“Un poco más de cianuro”, sugería don Luis mientras que con un pequeño martillo marcaba el punto justo. Edmundo y Dardo con su masa respondieron armoniosamente el mandato del maestro.
“Pan, pin, pun, pun, pun, pin, pan”.
Me sorprendía que hombres tan rudos produjeran esa maravillosa música. Yo era casi un niño de 12 años. Miraba y aprendía como se hacia un caldeo.
Luego se retocaban las curvas, ajustándose a una circunferencia perfecta.
Ayudé a traer madera y carbón. Hicimos un fuego a la medida necesaria para calentar la llanta conformada en una planchuela de media por 3 pulgadas. Cuando estuvo en su punto junto y suficientemente dilatada la colocaron sobre las camas sostenida por los rayos y unidas a la masa.
Completada la tarea ya estaba preparada la regadera. Con agua y se iría enfriando toda la circunferencia al contraerse quedaba todo perfectamente ajustado. Y… colorin colorado, este cuento se había terminado.
Pero no fue así, porque era costumbre que al término de este trabajo se descansara tomando unos mates con masitas de boliche. Mientras tanto, yo veía que al tocar el agua en el hierro caliente levantaba un vaporcito que parecían fantasmas.
“Son duendes”, dijo Dardo. Anochecía. Le dije a don Luis Dorronzoro: “Cuénteme algo de usted”.

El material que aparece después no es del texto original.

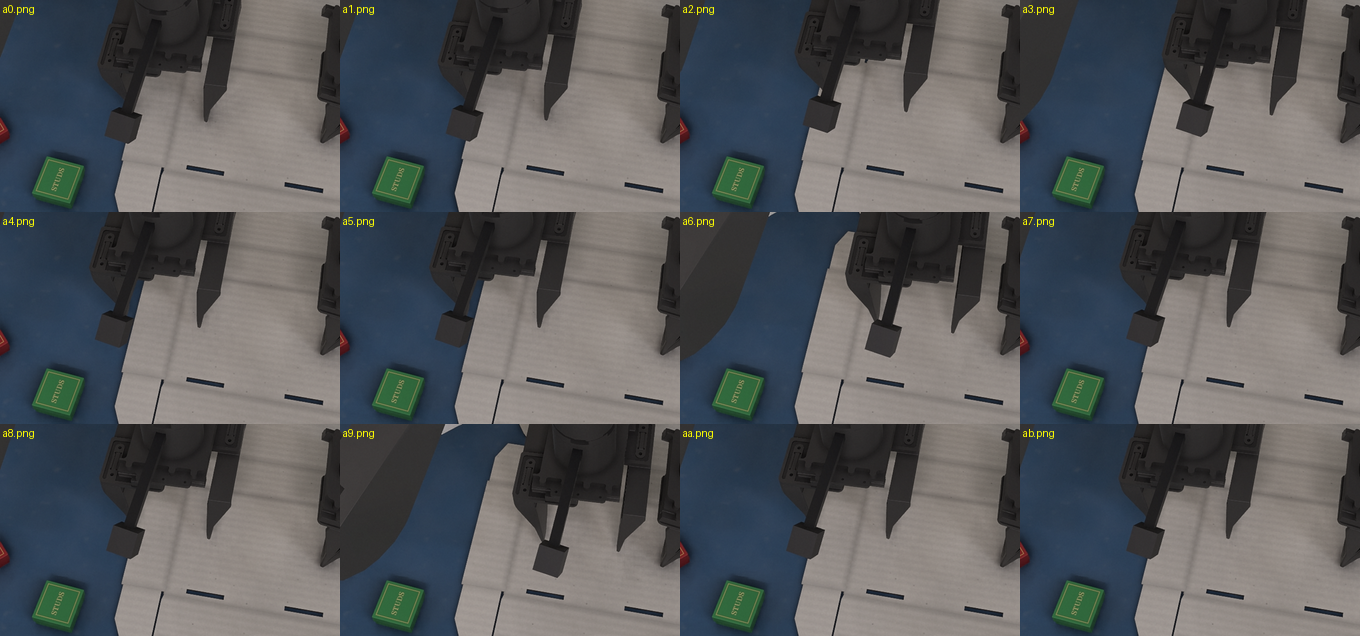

Comenzó recordando que en Carmen de Areco trabajaba en el periodismo y ataco al intendente por un mal proceder. Esa fue causa suficiente para que perdiera su trabajo y se lo expulsara del pueblo.
Y siguió diciendo: “Así fue que para salvar el pellejo me traslade a San Antonio de areco. Funde una imprenta y edité un semanario socialista. En esa época gobernaban los conservadores cuya costumbre era empastar las cajas de los tipos, como lo hicieron una noche en mi local. Termine en Lujan trabajando como herrero de carros que era mi oficio”.
Mientras tanto observe que Dardo tenía en sus manos un libro, se trataba del “Romancero gitano”, de Federico García Lorca. Nos leyó unos versos. Así conocí a ese herrero – poeta, con el que fui hermanado por el arte durante mas de 40 años.
Aquel día yo estaba lejos de soñar que alguna vez caminaría a orillas del Guadalquivir “montado en potro de nácar sin bridas y sin estribos”.
Confieso que siempre quedo grabada en mi memoria aquella melodía: pun, pin, pan, pan, pan, que seria la canción que, décadas más adelante, cantarían muchos de los niños de mi país.
Ahora si me preguntan dónde esta Dardo, contestaría: “Es posible que este en el fondo del Río de la Plata recitándole algunos de sus poemas a un grupo de sirenitas”.
Posiblemente este:
“Yo quiero una maquina que produzca pan, rosas y olivos, una muchacha sonriendo para siempre en el recuerdo, una paloma de papel de seda y una dulce lluvia, para cuando estemos tristes.